Wednesday, May 18, 2011

Jean Prouvé

Jean Prouvé (1901-1984) was born in Paris and trained as a metal artisan. He opened a workshop in Nancy in 1924 and started making furnishings of formed sheet steel the next year. In 1931 he opened his own manufacturing business, Les Ateliers Jean Prouvé, which produced furniture and prefabricated architectural elements.

Because steel was scarce during the Second World War, Prouvé turned to the construction of wood furniture and developed simple houses made out of prefabricated parts.  He was a member of the French Résistance and was elected mayor of Nancy after the city was liberated, where he designed and constructed housing for the homeless.

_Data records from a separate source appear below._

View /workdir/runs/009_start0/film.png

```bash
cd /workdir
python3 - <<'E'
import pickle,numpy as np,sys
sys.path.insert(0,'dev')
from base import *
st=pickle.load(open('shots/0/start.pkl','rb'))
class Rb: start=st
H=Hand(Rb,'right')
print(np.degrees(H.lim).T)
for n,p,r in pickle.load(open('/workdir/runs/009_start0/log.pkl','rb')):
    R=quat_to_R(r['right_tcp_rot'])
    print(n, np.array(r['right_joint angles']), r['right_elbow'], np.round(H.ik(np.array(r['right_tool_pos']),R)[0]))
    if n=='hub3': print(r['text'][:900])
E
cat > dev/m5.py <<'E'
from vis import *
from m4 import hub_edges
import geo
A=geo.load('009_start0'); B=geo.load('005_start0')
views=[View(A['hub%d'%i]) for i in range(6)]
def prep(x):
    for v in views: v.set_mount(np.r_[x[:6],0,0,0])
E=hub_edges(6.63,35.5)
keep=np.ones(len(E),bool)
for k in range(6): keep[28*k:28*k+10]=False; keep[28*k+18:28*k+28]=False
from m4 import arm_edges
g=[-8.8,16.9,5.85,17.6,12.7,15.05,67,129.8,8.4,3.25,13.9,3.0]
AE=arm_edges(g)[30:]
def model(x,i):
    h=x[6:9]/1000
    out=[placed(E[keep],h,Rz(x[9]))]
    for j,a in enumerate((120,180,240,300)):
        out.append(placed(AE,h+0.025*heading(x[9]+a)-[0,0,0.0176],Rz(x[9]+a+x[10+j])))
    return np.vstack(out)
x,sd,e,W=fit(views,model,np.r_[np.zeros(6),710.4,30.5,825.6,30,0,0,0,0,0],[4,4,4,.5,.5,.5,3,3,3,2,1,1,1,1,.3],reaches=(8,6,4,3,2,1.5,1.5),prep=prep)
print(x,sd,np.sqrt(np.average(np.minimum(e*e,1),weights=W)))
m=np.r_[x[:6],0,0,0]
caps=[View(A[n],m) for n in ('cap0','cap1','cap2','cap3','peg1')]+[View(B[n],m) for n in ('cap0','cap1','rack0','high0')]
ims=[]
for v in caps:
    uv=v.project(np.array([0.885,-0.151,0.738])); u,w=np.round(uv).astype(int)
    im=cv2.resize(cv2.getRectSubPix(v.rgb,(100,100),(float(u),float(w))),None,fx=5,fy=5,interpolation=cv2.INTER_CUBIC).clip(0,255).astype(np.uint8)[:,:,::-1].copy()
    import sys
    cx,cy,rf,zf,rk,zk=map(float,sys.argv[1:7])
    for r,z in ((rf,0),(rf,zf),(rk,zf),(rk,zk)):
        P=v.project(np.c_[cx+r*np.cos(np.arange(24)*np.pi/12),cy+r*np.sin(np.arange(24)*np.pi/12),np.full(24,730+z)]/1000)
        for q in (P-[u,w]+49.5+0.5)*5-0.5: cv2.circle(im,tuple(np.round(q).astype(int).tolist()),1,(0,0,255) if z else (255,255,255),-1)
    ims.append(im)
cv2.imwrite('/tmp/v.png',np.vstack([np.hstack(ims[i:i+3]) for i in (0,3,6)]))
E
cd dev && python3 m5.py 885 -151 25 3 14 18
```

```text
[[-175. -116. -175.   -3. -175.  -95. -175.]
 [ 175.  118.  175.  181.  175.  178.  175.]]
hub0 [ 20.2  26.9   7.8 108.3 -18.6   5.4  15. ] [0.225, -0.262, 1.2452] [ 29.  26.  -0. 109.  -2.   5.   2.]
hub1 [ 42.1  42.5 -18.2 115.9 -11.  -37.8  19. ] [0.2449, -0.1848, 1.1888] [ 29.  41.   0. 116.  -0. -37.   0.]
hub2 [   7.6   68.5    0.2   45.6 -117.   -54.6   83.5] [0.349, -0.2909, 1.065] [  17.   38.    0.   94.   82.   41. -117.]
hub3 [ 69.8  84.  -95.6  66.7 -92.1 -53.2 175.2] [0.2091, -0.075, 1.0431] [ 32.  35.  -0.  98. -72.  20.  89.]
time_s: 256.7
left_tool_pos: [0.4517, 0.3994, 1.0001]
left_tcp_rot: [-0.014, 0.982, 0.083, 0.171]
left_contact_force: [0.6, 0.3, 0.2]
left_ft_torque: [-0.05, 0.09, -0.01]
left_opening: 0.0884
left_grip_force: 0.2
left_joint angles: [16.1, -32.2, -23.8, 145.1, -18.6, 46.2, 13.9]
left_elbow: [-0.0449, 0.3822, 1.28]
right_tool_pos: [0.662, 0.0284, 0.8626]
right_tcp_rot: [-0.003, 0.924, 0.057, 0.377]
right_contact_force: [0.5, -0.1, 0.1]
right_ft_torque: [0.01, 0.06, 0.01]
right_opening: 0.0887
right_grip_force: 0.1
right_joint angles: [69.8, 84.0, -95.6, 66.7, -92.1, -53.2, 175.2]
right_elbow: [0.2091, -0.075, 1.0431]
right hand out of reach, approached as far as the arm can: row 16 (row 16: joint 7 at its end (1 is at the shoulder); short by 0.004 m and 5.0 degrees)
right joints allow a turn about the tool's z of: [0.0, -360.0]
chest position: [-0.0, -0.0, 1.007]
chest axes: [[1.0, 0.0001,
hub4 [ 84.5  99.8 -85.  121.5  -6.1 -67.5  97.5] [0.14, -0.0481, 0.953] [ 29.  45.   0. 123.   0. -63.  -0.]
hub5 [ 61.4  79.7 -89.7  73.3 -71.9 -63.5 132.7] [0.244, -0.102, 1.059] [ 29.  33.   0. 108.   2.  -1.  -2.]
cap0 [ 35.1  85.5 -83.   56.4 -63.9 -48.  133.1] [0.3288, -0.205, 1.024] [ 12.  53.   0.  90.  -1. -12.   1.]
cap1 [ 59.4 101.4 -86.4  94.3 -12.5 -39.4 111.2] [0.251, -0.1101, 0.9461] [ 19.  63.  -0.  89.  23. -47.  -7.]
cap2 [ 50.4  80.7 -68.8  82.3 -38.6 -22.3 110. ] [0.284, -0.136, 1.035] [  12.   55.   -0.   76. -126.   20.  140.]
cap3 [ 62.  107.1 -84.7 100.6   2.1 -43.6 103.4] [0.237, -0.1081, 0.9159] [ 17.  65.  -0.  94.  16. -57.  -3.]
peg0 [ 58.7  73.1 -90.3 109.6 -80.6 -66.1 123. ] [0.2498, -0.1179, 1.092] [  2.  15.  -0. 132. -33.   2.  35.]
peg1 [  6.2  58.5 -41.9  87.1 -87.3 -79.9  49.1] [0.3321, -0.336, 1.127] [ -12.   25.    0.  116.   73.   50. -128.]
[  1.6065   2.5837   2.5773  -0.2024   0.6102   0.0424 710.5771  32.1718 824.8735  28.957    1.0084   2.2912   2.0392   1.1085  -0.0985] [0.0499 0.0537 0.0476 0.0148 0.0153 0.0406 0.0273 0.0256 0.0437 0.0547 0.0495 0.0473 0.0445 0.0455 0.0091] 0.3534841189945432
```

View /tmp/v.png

In 1947 he established the Maxéville factory, which made furnishings, prefabricated homes and schools, but he left the company in 1953.  He worked as head of the construction office of the Compagnie Industrielle de Matériel de Transport in Paris between 1957-68 and later ran his own architectural consulting firm in Paris from 1968-84, but he continued to design furniture as well. He taught at the Conservatoire des Arts et Métiers from 1957-70. 

From vitra.com

Antony chair
retrotogo.com

 Cité armchair
retrotogo.com
Compass table
magenxxcentury.com
Bookcase from Maison du Mexique
architonic.com
EM table
designguide.cz
M21 desk
bonluxat.com
Metal and wood chair
curatedobject.us
Maison du Tropicale (Tropical House)
inhabitat.com

4 comments:

  1. We had one of the Tropical Houses on display at Yale several years ago. It was very cool.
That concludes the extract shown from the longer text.